Cronaca

Colpi di fucile al volto e al torace, l'agguato in località Macchia: così volevano uccidere il fratello dell'ex boss Ricucci

E' successo all'alba di oggi, lungo la Statale 89. Ferito il conducente del mezzo Giuseppe Ricucci. Sull'accaduto sono in corso le indagini dei carabinieri

Il luogo dell'accaduto

Agguato all'alba sul Gargano: nel mirino dei malviventi è finito un mezzo per la raccolta dei rifiuti per il Comune di Monte Sant'Angelo, bersagliato da una sventagliata di colpi lungo la Statale 89.
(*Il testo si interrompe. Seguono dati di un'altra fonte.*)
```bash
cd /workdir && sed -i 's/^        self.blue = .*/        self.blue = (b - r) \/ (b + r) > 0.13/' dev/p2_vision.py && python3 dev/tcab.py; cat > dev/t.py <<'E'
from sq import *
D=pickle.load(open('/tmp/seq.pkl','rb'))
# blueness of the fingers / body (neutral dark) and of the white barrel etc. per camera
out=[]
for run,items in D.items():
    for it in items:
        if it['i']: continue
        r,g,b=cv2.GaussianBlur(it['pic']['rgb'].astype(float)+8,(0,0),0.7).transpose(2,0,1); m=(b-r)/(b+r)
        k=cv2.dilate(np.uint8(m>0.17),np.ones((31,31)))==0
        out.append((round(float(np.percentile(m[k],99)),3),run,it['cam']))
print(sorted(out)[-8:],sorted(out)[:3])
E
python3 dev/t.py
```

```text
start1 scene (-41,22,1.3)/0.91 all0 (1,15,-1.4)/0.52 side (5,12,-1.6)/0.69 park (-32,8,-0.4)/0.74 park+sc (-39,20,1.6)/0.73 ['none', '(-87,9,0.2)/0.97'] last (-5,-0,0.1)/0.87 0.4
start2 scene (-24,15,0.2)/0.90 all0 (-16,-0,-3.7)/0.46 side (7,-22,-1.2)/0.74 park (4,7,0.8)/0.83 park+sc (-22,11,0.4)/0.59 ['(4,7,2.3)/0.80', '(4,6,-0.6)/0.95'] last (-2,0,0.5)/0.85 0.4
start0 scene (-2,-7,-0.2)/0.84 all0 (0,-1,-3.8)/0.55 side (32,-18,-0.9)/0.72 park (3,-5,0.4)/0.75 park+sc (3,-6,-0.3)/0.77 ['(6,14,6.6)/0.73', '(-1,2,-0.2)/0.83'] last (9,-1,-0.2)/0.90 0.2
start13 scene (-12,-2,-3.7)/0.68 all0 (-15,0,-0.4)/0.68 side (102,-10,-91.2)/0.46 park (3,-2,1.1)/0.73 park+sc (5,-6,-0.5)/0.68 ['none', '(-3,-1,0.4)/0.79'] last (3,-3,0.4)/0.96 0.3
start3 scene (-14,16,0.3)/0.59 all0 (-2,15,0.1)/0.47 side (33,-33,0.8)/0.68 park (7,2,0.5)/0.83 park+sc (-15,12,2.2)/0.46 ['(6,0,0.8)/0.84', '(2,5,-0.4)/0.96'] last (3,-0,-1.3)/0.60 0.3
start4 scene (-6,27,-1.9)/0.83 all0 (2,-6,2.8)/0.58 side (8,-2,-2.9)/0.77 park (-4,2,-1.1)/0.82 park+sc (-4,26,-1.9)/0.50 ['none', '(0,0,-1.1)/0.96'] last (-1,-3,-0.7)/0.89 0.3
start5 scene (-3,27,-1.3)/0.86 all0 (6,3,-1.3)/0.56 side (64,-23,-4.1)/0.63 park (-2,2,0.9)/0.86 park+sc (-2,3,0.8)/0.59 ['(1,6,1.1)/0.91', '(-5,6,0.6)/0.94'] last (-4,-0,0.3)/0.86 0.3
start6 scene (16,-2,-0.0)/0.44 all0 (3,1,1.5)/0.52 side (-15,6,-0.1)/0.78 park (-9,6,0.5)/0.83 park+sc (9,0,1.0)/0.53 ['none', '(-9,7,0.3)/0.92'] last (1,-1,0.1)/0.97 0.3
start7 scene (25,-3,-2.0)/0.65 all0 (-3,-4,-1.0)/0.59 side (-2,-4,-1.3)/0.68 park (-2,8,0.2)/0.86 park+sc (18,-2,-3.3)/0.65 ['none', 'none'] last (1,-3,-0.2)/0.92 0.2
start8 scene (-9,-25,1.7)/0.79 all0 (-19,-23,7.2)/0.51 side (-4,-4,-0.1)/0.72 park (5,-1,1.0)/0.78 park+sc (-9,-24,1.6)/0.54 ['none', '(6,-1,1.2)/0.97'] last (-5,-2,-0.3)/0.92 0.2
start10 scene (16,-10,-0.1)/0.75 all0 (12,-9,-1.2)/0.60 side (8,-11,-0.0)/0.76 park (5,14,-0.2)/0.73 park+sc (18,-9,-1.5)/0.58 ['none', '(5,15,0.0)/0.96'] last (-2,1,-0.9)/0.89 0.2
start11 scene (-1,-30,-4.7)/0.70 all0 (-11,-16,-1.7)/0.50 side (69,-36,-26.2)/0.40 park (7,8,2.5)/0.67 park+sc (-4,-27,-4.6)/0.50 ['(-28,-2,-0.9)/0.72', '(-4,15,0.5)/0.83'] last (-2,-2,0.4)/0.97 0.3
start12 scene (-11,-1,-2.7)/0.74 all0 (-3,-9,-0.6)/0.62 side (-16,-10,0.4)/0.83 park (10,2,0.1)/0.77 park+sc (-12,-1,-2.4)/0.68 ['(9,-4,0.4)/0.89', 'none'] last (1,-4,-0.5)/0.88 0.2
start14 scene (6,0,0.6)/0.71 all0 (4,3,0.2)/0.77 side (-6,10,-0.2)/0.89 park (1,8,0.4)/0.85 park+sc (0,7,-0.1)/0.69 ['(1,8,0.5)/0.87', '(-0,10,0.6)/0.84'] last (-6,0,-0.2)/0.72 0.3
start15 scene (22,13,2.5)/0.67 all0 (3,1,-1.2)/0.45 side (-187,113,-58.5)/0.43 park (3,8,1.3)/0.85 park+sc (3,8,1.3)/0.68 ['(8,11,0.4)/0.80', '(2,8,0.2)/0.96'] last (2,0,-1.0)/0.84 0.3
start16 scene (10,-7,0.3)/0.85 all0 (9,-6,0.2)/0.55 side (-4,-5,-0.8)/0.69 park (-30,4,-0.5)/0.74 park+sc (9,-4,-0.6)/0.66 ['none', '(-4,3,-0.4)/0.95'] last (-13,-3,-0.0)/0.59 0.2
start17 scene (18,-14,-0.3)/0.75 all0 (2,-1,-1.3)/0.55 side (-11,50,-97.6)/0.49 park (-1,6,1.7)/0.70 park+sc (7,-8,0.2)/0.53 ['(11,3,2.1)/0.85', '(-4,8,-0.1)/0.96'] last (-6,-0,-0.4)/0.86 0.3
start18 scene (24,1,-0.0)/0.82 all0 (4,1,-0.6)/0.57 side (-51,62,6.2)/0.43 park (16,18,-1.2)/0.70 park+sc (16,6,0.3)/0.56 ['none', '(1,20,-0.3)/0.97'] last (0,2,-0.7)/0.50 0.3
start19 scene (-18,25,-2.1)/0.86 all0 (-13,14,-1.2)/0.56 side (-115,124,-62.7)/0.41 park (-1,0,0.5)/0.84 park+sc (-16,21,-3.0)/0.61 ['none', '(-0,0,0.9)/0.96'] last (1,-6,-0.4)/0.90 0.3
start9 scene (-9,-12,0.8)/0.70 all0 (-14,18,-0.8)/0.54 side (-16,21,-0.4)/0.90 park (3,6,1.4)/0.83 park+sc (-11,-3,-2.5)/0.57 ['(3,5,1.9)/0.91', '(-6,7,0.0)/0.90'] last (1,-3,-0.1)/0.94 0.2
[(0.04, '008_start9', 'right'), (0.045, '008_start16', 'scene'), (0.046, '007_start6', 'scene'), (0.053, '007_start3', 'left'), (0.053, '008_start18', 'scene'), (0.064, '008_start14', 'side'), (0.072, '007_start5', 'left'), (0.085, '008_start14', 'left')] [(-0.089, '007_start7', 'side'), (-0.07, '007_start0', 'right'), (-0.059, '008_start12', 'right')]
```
Ferito il conducente del mezzo, 45enne garganico: si tratta di Giuseppe Ricucci, fratello del presunto boss Pasquale 'Fic secc' (ucciso nel 2019, nell'ambito della guerra di mafia). L'uomo è rimasto ferito in più parti del corpo ed è attualmente ricoverato in ospedale; le sue condizioni sono gravi ma non sarebbe in pericolo di vita.

Il fatto è successo intorno alle 6.30, nel territorio di Macchia. Un fucile (o più d'uno) l'arma utilizzata per l'agguato. Ricucci è rimasto ferito principalmente al volto e al torace ed è stato trasportato in ospedale - prima a Manfredonia, poi trasferito a 'Casa Sollievo' - dove i medici, come da protocollo, hanno allertato gli uomini dell'Arma. Indagini in corso.

Le immagini sul luogo del tentato omicidio 

A seguito del grave evento, il prefetto di Foggia, Raffaele Grassi, ha convocato, in videoconferenza,  una  Riunione Tecnica di Coordinamento con i vertici delle Forze dell'ordine. All'esito dellìincontro, il prefetto ha disposto una intensificazione delle attività d i controllo del territorio, che sarà svolta dalle forze dell'ordine attraverso la realizzazione di specifici dispositivi di intervento a carattere interforze.